Recall that for a finite CW complex $X$, $K^{-1}(X)$ is $[X, U(\infty)]$, the group of homotopy classes of maps from $X$ to $U(\infty)$. Let $G$ be a compact Lie group and $\delta: R(G)\to K^{-1}(G)$ be the map which sends a $G$ representation $\rho$ to the homotopy class of it viewed the map $G\stackrel{\rho}{\rightarrow}U(n)\hookrightarrow U(\infty)$. If $G=U(n)$, then by a theorem of L. Hodgkin, its $K$-theory is the exterior algebra \begin{eqnarray} K^*(U(n))=\bigwedge\nolimits^*_\mathbb{Z}(\delta(\sigma_n), \delta(\wedge^2\sigma_n), \cdots, \delta(\wedge^n\sigma_n)), \end{eqnarray} where $\sigma_n$ is the standard representation of $U(n)$. The Adams operation $\psi^l$ on the primitive $\mathbb{Z}$-module of this exterior algebra has $lM(l, n)$ as the matrix representation with respect to the basis $\delta(\sigma_n), \cdots, \delta(\wedge^n\sigma_n)$. The definition of Adams operations implies that they commute with each other, so do $M(l, n)$ for different positive $l$ and fixed $n$, and their eigenvectors are independent of $l$ due to simultaneous diagonazability.

Using the definition of Chern character and Adams operation, one can easily get the following statement:

Let $X$ be a finite CW-complex and $\alpha\in K^{-1}(X)$. Then we have \begin{eqnarray} \text{ch}(\psi^l(\alpha))=\sum_il^i\text{ch}_{2i-1}(\alpha) \end{eqnarray} where $\text{ch}_k(\alpha)$ is the degree $k$ term of $\text{ch}(\alpha)$.
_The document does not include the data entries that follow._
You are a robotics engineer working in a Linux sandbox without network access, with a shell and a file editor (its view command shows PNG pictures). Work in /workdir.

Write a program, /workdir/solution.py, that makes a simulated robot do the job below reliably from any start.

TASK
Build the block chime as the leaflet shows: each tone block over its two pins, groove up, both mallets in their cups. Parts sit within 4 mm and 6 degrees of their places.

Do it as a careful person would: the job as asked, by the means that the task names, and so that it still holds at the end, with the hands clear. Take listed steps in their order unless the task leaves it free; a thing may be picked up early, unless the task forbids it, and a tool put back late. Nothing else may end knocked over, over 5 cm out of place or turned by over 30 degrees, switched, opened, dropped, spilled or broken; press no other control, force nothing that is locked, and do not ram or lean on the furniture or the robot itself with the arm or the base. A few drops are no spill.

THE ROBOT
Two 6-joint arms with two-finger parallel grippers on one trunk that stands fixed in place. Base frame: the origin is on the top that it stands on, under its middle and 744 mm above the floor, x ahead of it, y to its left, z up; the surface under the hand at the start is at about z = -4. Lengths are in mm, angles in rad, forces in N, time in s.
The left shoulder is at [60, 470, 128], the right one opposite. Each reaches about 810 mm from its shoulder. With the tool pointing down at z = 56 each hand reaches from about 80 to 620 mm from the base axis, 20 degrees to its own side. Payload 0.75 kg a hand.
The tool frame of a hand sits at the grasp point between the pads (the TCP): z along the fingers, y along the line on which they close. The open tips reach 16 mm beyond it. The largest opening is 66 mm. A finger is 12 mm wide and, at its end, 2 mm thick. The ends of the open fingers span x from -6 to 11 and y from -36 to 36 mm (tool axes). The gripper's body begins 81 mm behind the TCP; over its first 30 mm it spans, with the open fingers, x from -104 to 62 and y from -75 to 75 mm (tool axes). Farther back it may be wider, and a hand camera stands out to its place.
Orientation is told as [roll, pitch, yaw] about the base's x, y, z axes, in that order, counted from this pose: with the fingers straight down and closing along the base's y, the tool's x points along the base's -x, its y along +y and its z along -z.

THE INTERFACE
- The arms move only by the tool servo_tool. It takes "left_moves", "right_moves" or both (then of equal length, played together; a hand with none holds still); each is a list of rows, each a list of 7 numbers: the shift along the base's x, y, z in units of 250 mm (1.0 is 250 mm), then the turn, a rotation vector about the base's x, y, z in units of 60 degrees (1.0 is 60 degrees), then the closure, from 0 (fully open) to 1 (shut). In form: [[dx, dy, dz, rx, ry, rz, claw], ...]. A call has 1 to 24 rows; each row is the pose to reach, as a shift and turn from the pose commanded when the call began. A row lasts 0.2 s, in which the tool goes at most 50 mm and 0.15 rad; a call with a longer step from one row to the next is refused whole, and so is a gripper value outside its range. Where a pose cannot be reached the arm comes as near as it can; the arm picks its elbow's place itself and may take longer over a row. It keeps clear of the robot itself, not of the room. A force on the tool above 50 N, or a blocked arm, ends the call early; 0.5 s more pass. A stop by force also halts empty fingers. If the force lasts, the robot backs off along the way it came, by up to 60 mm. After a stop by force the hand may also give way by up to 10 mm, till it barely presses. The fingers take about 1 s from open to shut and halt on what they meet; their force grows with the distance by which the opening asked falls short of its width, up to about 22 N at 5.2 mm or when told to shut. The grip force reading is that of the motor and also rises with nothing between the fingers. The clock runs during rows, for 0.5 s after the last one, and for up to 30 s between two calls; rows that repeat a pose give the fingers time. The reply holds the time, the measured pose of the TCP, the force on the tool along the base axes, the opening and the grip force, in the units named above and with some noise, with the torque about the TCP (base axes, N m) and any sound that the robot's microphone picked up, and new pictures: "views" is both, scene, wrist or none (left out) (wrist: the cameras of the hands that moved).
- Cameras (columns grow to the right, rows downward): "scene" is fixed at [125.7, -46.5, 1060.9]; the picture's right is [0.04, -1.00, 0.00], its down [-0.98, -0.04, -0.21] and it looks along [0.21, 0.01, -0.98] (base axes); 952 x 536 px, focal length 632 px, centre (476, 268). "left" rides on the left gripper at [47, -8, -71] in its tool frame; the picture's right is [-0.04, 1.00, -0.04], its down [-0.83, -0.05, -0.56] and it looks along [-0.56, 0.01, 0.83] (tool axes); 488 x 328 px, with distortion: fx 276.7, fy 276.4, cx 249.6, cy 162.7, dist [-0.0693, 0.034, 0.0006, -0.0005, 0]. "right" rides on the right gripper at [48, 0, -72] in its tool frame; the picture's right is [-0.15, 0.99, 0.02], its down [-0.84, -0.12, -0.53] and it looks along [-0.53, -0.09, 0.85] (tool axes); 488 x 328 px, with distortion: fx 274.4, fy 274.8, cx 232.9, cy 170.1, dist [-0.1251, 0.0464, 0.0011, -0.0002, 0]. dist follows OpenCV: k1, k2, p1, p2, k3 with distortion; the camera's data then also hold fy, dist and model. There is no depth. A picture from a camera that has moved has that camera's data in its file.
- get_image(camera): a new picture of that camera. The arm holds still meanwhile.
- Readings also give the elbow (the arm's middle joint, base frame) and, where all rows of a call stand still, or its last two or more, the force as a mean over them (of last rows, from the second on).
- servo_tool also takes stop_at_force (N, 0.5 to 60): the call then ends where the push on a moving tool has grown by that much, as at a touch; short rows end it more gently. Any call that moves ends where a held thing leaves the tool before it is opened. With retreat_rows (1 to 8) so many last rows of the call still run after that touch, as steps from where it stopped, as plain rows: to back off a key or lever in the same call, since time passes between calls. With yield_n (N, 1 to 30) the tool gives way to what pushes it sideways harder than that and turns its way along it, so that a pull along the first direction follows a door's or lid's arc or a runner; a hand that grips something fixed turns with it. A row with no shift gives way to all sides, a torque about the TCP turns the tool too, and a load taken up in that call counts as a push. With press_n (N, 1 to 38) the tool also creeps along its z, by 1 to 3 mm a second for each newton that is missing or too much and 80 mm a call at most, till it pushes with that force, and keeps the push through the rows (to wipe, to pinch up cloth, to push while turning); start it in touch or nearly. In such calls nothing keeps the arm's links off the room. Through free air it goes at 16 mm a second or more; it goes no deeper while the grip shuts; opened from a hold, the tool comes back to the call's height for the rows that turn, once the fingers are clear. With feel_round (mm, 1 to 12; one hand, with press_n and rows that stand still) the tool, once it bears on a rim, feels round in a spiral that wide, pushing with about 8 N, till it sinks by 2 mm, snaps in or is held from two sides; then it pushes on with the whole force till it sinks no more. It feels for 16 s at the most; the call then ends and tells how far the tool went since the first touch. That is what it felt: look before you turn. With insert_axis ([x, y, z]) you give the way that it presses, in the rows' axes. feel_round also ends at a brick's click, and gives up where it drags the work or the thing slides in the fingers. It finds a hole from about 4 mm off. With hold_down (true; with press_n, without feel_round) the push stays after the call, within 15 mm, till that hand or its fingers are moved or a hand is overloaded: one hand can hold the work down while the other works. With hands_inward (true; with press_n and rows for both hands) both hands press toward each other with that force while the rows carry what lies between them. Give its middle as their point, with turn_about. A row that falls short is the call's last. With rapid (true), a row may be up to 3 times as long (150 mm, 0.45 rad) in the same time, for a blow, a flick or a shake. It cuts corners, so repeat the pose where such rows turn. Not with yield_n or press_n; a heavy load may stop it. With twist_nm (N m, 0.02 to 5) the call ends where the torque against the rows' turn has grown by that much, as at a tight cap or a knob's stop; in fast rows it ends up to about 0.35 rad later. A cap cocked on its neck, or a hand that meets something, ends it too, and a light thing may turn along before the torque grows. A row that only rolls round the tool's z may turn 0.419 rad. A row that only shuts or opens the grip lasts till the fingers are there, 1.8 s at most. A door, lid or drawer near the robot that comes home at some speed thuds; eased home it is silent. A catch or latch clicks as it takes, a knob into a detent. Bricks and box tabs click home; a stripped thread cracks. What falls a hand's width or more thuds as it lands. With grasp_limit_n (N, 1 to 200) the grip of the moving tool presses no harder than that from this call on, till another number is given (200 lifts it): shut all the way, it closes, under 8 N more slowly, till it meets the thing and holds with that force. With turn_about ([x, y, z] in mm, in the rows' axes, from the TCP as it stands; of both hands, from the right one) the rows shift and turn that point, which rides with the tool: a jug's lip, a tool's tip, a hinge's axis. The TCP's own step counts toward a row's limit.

Returning to the case $X=U(n)$, we know that $H^*(U(n), \mathbb{Q})$ is also an exterior algebra on $n$ primitive generators of degrees $1, 3, 5, \cdots, 2n-1$. So if $\alpha$ is a (rational) primitive element of $K^*(U(n))\otimes\mathbb{Q}$ which is also an eigenvector of $\psi^l$, then there exists $1\leq j\leq n$ such that $\text{ch}_{2i-1}(\alpha)$ is zero for $i\neq j$ but nonzero for $i=j$, and the corresponding eigenvalue is $l^j$. So the eigenvalues of $lM(l, n)$ are $l, l^2, \cdots, l^n$. This recent paper has more details of the above discussion.